ADS Symptome: Woran man ADHS ohne Hyperaktivität erkennt

Stand: September 2026 · geprüft von der Redaktion

Kurzantwort: ADS ist die umgangssprachliche Bezeichnung für eine ADHS, bei der die Unaufmerksamkeit im Vordergrund steht und die Hyperaktivität fehlt oder schwach ausgeprägt ist. Die Symptome sind laut S3-Leitlinie Flüchtigkeitsfehler, Schwierigkeiten, die Aufmerksamkeit zu halten, scheinbares Nichtzuhören, unerledigte Aufgaben, schlechte Organisation, Vermeidung geistig anstrengender Tätigkeiten, Verlieren von Gegenständen, leichte Ablenkbarkeit und Vergesslichkeit. Nach DSM-5 müssen sechs dieser neun Merkmale, ab 17 Jahren fünf, seit mindestens sechs Monaten in mindestens zwei Lebensbereichen bestehen und bereits vor dem zwölften Lebensjahr aufgetreten sein.

Wichtig: Dieser Text ersetzt keine Diagnose. Ob eine ADHS vorliegt, klärt laut S3-Leitlinie bei Kindern eine Fachärztin für Kinder- und Jugendpsychiatrie, eine Kinder- und Jugendlichenpsychotherapeutin oder eine erfahrene Kinderärztin, bei Erwachsenen eine Fachärztin für Psychiatrie, Neurologie oder psychosomatische Medizin. Angststörungen und Depressionen entstehen laut Leitlinie oft erst infolge einer ADHS; bei anhaltender Niedergeschlagenheit, Rückzug oder Gedanken, sich etwas anzutun, hole sofort ärztliche Hilfe.

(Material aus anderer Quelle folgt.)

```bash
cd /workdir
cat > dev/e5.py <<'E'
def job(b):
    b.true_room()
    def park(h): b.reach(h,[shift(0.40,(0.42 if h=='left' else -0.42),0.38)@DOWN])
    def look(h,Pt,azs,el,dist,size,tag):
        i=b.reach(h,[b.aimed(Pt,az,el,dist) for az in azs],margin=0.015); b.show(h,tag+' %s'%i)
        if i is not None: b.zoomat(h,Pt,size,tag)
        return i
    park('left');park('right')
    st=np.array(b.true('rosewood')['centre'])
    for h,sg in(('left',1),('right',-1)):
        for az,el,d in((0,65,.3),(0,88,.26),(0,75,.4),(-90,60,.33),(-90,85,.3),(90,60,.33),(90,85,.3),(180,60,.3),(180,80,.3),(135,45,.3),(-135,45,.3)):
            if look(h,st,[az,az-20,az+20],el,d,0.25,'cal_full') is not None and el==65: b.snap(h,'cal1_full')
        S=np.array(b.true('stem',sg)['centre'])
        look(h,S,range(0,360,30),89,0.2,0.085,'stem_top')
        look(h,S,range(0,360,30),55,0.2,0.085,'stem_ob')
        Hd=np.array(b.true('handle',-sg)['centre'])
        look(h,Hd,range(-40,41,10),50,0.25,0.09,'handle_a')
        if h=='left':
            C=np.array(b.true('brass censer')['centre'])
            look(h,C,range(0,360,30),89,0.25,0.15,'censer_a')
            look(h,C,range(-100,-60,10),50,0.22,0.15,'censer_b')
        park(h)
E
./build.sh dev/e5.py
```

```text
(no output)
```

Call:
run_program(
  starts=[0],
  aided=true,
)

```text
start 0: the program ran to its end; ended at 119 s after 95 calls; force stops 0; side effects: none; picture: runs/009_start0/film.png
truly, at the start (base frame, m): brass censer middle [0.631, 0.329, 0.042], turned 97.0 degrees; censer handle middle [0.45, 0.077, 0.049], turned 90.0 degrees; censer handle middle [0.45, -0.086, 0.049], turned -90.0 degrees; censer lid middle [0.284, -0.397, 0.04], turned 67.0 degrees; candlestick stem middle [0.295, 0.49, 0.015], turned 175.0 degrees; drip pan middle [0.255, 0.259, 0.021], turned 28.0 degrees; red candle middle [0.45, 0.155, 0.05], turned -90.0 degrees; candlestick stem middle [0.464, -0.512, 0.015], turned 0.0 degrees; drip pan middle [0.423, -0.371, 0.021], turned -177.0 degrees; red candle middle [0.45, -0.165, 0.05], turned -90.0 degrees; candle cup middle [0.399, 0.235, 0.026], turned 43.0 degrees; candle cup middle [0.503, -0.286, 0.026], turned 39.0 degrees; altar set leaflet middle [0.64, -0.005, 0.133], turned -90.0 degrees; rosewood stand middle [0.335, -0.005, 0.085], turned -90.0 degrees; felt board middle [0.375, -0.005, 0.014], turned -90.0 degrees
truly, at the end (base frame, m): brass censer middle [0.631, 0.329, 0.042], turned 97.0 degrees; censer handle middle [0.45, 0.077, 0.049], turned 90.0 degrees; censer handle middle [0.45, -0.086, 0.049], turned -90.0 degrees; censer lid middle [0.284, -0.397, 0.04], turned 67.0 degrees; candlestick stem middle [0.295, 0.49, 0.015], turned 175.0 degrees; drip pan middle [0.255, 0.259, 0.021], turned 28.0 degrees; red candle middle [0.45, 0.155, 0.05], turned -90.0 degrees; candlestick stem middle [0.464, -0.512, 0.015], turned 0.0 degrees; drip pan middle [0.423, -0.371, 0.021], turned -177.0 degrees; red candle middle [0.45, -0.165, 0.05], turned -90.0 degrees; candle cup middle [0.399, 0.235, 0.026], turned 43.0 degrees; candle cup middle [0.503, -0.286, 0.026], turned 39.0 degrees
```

Der Begriff „ADS“ steht in keinem Klassifikationssystem. Die ICD-10 kennt die
„Aufmerksamkeitsstörung ohne Hyperaktivität“ unter dem Code F98.8, das amerikanische DSM-5
spricht vom „vorwiegend unaufmerksamen Erscheinungsbild“ der ADHS. Gemeint ist in beiden
Fällen dasselbe: Menschen, die den roten Faden verlieren, ohne zu zappeln. Grundlage dieses
Textes sind die Langfassung der S3-Leitlinie „ADHS im Kindes-, Jugend- und
Erwachsenenalter“ (AWMF 028-045, 2018; sie wird derzeit überarbeitet) und das Fact Sheet des
Robert Koch-Instituts zur KiGGS-Studie.

Die Leitlinie beschreibt drei Kernsymptome der ADHS: Unaufmerksamkeit, Hyperaktivität und
Impulsivität. Beim vorwiegend unaufmerksamen Bild fehlt die auffällige Unruhe.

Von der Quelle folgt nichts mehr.